Siedział przy krawędzi jezdni. Okazało się, iż choruje, mieszka w Niemczech i… nikt nie wie, jak trafił do Polski

1 miesiąc temu

Patrolując ul. Lutycką, funkcjonariusze straży miejskiej zauważyli siedzącego na skraju jezdni mężczyznę. Po podejściu do niego okazało się, iż jest mocno wyczerpany i wyraźnie zagubiony. Nie było z nim kontaktu werbalnego, ale okazał dokument tożsamości. Ustalono, iż jest pochodzenia tureckiego, ale na stałe mieszka w Niemczech.

Mężczyzna miał przy sobie telefon, ale bez karty SIM. Funkcjonariusze próbowali skontaktować się ze swoich telefonów z jednym z numerów zapisanych w urządzeniu, ale bezskutecznie.
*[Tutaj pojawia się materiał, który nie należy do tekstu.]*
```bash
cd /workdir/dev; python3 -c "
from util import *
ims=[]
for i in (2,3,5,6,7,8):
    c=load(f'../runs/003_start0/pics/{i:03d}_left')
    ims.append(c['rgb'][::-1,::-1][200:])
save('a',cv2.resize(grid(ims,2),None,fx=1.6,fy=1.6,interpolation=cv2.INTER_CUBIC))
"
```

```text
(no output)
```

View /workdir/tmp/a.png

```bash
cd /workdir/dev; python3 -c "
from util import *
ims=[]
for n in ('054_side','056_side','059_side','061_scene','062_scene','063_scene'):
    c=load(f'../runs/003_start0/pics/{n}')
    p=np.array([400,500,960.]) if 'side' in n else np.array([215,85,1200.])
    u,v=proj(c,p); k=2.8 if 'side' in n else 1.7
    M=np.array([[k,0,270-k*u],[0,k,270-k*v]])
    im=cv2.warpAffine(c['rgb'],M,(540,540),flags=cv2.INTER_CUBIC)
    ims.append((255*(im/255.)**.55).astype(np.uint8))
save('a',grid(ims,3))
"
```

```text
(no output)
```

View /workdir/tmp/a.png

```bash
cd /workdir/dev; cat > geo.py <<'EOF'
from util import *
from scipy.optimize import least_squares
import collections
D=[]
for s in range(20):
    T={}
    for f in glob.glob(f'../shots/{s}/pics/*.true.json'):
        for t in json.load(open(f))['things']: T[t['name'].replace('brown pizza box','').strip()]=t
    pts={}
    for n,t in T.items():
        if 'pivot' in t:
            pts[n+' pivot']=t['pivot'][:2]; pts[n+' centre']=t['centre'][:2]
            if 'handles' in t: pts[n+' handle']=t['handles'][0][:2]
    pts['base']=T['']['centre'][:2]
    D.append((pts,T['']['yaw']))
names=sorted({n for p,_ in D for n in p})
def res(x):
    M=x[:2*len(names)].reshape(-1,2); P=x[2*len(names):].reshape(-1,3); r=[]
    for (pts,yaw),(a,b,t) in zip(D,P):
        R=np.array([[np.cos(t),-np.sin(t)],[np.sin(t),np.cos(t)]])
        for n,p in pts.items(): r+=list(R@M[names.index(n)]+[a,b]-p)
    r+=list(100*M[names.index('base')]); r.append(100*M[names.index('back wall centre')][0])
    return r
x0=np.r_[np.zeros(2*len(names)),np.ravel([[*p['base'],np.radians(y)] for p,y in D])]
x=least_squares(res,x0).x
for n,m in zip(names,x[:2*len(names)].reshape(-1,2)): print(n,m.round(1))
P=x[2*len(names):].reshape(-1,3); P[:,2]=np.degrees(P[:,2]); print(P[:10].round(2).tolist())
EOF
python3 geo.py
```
Patrol postanowił zabrać cudzoziemca na komisariat policji, gdzie po sprawdzeniu w systemach policyjnych ustalono, iż nie jest on osobą poszukiwaną. W pewnym momencie do strażniczki miejskiej oddzwonił numer, pod jaki dzwoniła. Okazało się, iż to rodzina mężczyzny, która wyjaśniła, iż jest on głuchy i choruje na demencję. Nikt nie wie, w jaki sposób dotarł do Poznania, ale rodzina wyjaśniła, iż wyszedł z domu i nie wrócił.

Funkcjonariusze straży miejskiej ustalili z rodziną, iż znajdą mu nocleg na jedną noc, by ta mogła zorganizować sobie transport do Polski i go odebrać. Zaopiekowano się nim w ośrodku przy ul. Borówki. Na drugi dzień strażnicy otrzymali informację, iż mężczyzna jest już w domu z rodziną.